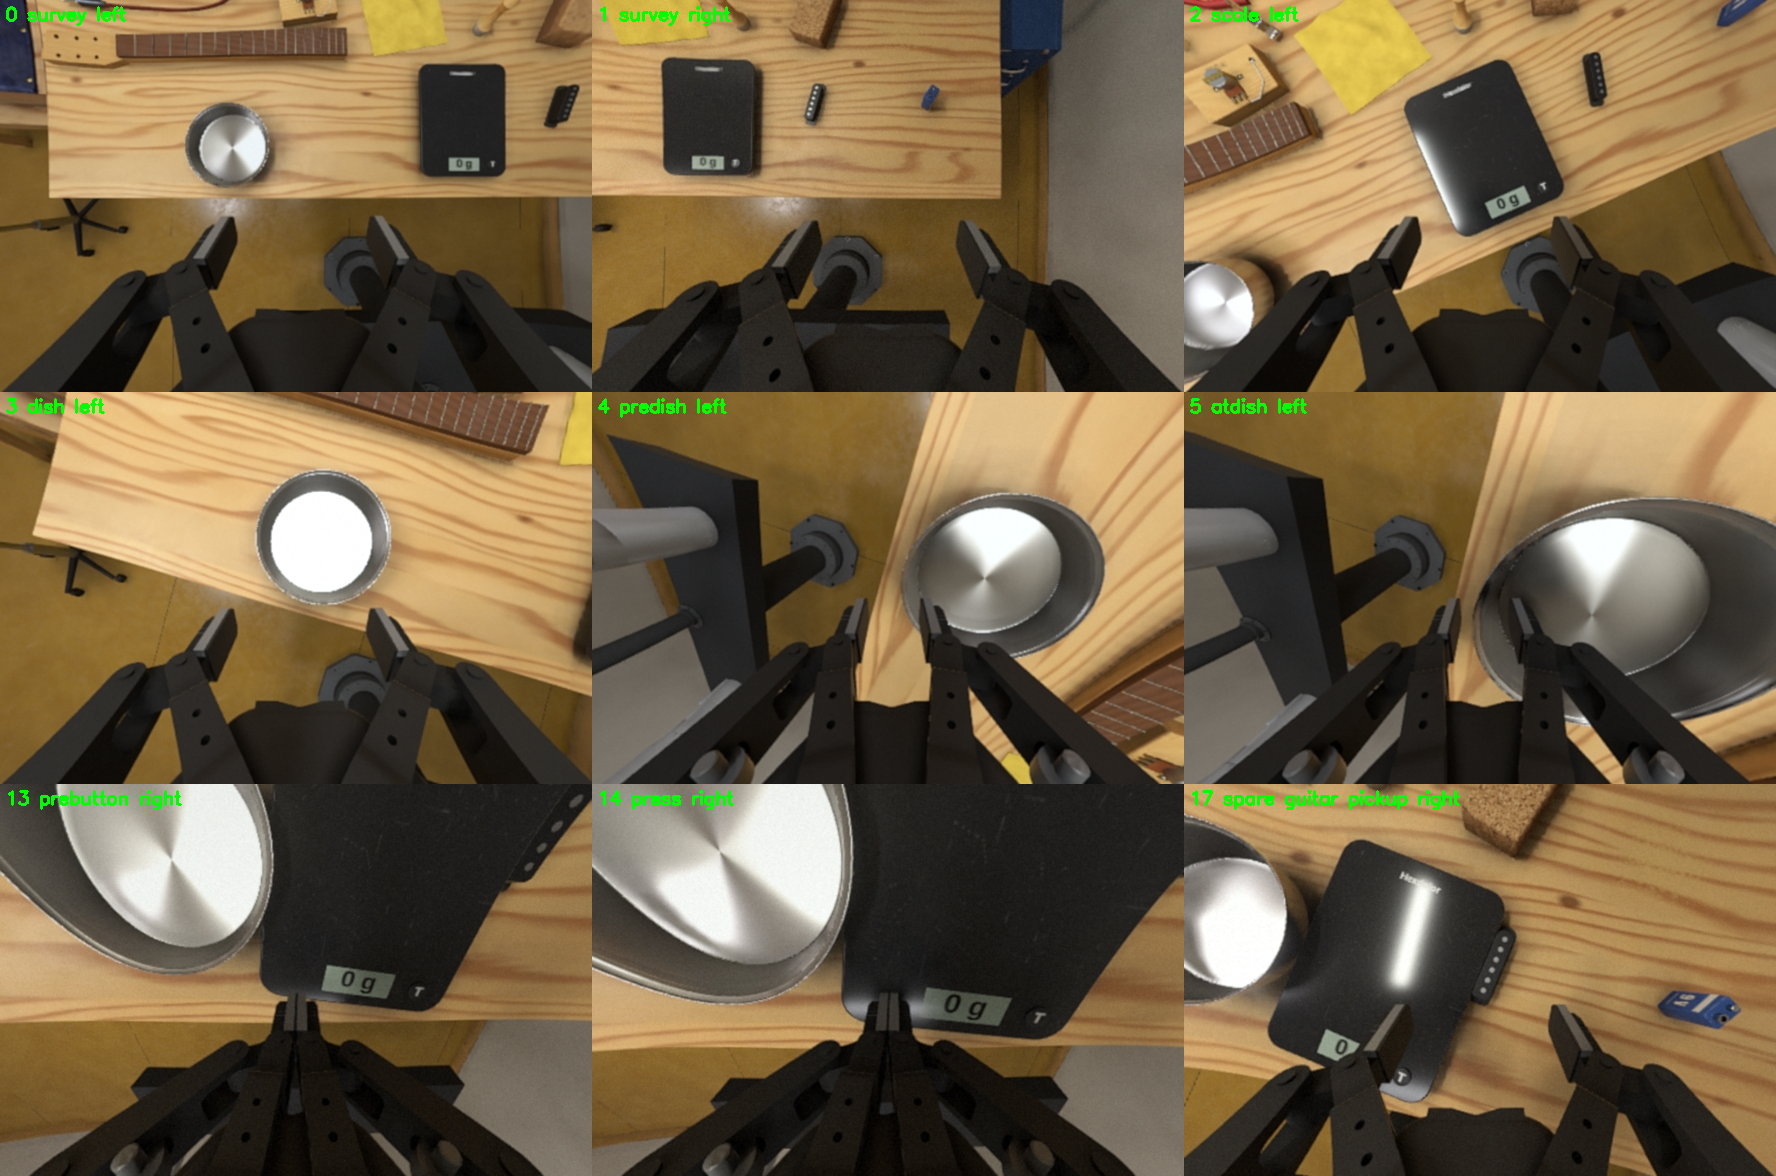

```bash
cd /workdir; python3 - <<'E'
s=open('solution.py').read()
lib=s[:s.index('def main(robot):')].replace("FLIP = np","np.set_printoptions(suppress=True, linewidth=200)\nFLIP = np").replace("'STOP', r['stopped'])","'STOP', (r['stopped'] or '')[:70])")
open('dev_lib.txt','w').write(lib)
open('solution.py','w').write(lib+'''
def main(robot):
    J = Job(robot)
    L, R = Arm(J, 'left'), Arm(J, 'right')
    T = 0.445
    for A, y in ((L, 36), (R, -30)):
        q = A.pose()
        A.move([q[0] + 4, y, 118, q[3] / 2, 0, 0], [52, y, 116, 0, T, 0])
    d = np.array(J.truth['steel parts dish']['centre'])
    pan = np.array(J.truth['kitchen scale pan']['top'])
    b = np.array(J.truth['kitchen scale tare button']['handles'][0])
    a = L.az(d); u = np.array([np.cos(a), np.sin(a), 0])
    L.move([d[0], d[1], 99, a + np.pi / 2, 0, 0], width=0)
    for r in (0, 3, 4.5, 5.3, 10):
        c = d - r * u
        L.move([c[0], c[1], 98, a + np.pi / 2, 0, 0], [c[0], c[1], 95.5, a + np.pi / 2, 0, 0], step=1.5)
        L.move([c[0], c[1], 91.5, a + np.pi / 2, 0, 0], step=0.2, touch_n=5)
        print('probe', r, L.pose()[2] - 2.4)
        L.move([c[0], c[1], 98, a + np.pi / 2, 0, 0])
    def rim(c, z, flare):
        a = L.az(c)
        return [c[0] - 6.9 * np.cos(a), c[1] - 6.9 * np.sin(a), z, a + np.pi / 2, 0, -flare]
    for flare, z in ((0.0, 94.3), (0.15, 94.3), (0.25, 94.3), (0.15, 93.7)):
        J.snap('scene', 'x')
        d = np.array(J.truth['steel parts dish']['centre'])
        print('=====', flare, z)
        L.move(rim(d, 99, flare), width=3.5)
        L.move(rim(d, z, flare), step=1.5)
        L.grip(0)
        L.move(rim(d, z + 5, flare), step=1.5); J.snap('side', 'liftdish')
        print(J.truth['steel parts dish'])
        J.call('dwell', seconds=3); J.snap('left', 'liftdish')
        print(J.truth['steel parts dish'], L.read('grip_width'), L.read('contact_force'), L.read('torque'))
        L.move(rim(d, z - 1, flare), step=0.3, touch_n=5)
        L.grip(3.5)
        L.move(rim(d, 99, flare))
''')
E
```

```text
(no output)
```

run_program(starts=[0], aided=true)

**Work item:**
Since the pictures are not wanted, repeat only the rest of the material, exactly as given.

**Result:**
```bash
cd /workdir; python3 - <<'E'
s=open('solution.py').read()
lib=s[:s.index('def main(robot):')].replace("FLIP = np","np.set_printoptions(suppress=True, linewidth=200)\nFLIP = np").replace("'STOP', r['stopped'])","'STOP', (r['stopped'] or '')[:70])")
open('dev_lib.txt','w').write(lib)
open('solution.py','w').write(lib+'''
def main(robot):
    J = Job(robot)
    L, R = Arm(J, 'left'), Arm(J, 'right')
    T = 0.445
    for A, y in ((L, 36), (R, -30)):
        q = A.pose()
        A.move([q[0] + 4, y, 118, q[3] / 2, 0, 0], [52, y, 116, 0, T, 0])
    d = np.array(J.truth['steel parts dish']['centre'])
    pan = np.array(J.truth['kitchen scale pan']['top'])
    b = np.array(J.truth['kitchen scale tare button']['handles'][0])
    a = L.az(d); u = np.array([np.cos(a), np.sin(a), 0])
    L.move([d[0], d[1], 99, a + np.pi / 2, 0, 0], width=0)
    for r in (0, 3, 4.5, 5.3, 10):
        c = d - r * u
        L.move([c[0], c[1], 98, a + np.pi / 2, 0, 0], [c[0], c[1], 95.5, a + np.pi / 2, 0, 0], step=1.5)
        L.move([c[0], c[1], 91.5, a + np.pi / 2, 0, 0], step=0.2, touch_n=5)
        print('probe', r, L.pose()[2] - 2.4)
        L.move([c[0], c[1], 98, a + np.pi / 2, 0, 0])
    def rim(c, z, flare):
        a = L.az(c)
        return [c[0] - 6.9 * np.cos(a), c[1] - 6.9 * np.sin(a), z, a + np.pi / 2, 0, -flare]
    for flare, z in ((0.0, 94.3), (0.15, 94.3), (0.25, 94.3), (0.15, 93.7)):
        J.snap('scene', 'x')
        d = np.array(J.truth['steel parts dish']['centre'])
        print('=====', flare, z)
        L.move(rim(d, 99, flare), width=3.5)
        L.move(rim(d, z, flare), step=1.5)
        L.grip(0)
        L.move(rim(d, z + 5, flare), step=1.5); J.snap('side', 'liftdish')
        print(J.truth['steel parts dish'])
        J.call('dwell', seconds=3); J.snap('left', 'liftdish')
        print(J.truth['steel parts dish'], L.read('grip_width'), L.read('contact_force'), L.read('torque'))
        L.move(rim(d, z - 1, flare), step=0.3, touch_n=5)
        L.grip(3.5)
        L.move(rim(d, 99, flare))
''')
E
```

```text
(no output)
```

run_program(starts=[0], aided=true)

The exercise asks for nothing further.